To me, there is no more noble task in life than caring for the man or woman who was responsible for you being born. The one who once wiped your butt, and fed you baby food. In most cases, this means that the adult child, whose siblings won’t help them, must basically put their own life on hold. Their own goals and aspirations must be subjugated to doing what must seem like a thankless task, because the elderly very often won’t be able to thank you themselves. But it truly is God’s work. Your other option is to have them pay $6,000 or more every month for the privilege of being housed in a facility where they will more than likely be neglected and mistreated. Where that 50 percent of children who wouldn’t lend a hand in assistance will seldom if ever remember them. I’ve seen too many loved ones in these places, and witnessed the lonely souls waiting for visits from supposed loved ones which never come.

I will always have a warm place in my heart for Natalie Merchant, the former lead singer of the group 10,000 Maniacs. She co-wrote the song Trouble Me in dedication to her father. It is a plea for an older loved one to ask for help. It goes against the modern narrative that old parents are a nuisance. Watch any television show or film produced in the last fifty years, and this message comes through loud and clear. The worst thing in the world, according to this insidious propaganda, is a visit from your aging mother and father. The Waltons was an exception to this mainstream indoctrination, and Clint Eastwood’s film Gran Torino did a nice job of depicting the emptiness and lack of love that exists in too many modern American families. This selfishness and lack of respect and empathy for the elderly is part of the overall anti-family agenda. It’s not much of a stretch from estrangement between parents and children to “gender reassignment” surgery and changing pronouns.

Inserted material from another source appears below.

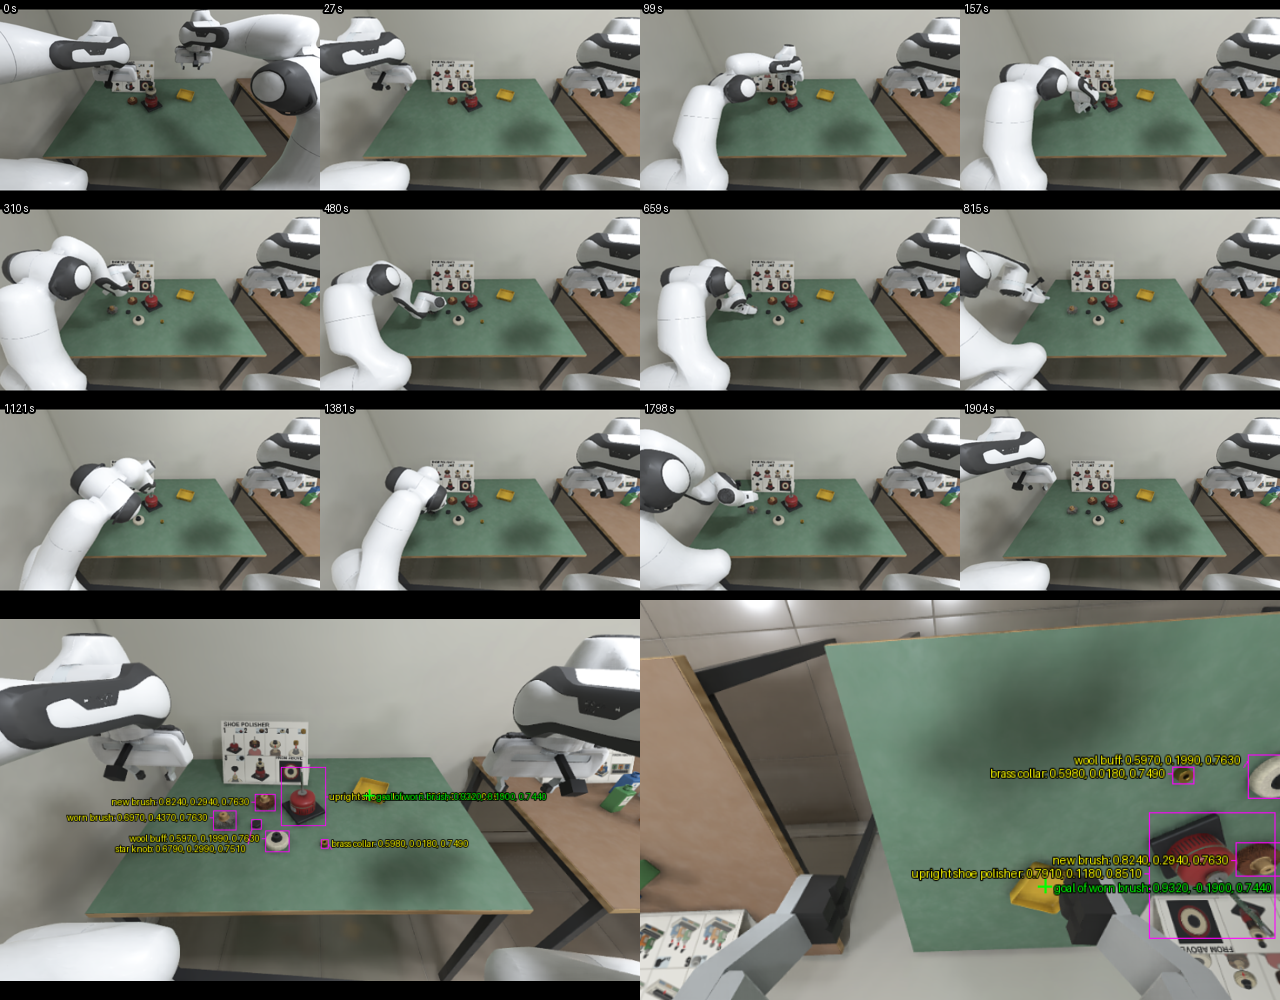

I’ve been in a few of these human cattle places recently. Chock full of 100 percent USDA not so finely aged human beings. It was heartbreaking to learn that the roommate of one of my loved ones had no visitors the entire month they roomed together, outside of her husband. Both in their 80s, and losing functions daily. She described how they realized too late that they should have had children. Is it better to have children who don’t care enough to visit you, or never have children at all, to paraphrase Tennyson. Nursing homes were rare in Asian countries until recently, but now the disastrous influence of our secular western culture is making inroads there, too. Soon there may not be any revered elders anywhere in the world. They’ll all just be ridiculed, ignored, and then taken away to parts unknown, like a waste removal service. The way we treat our elderly ought to bother everyone who isn’t elderly. Yet.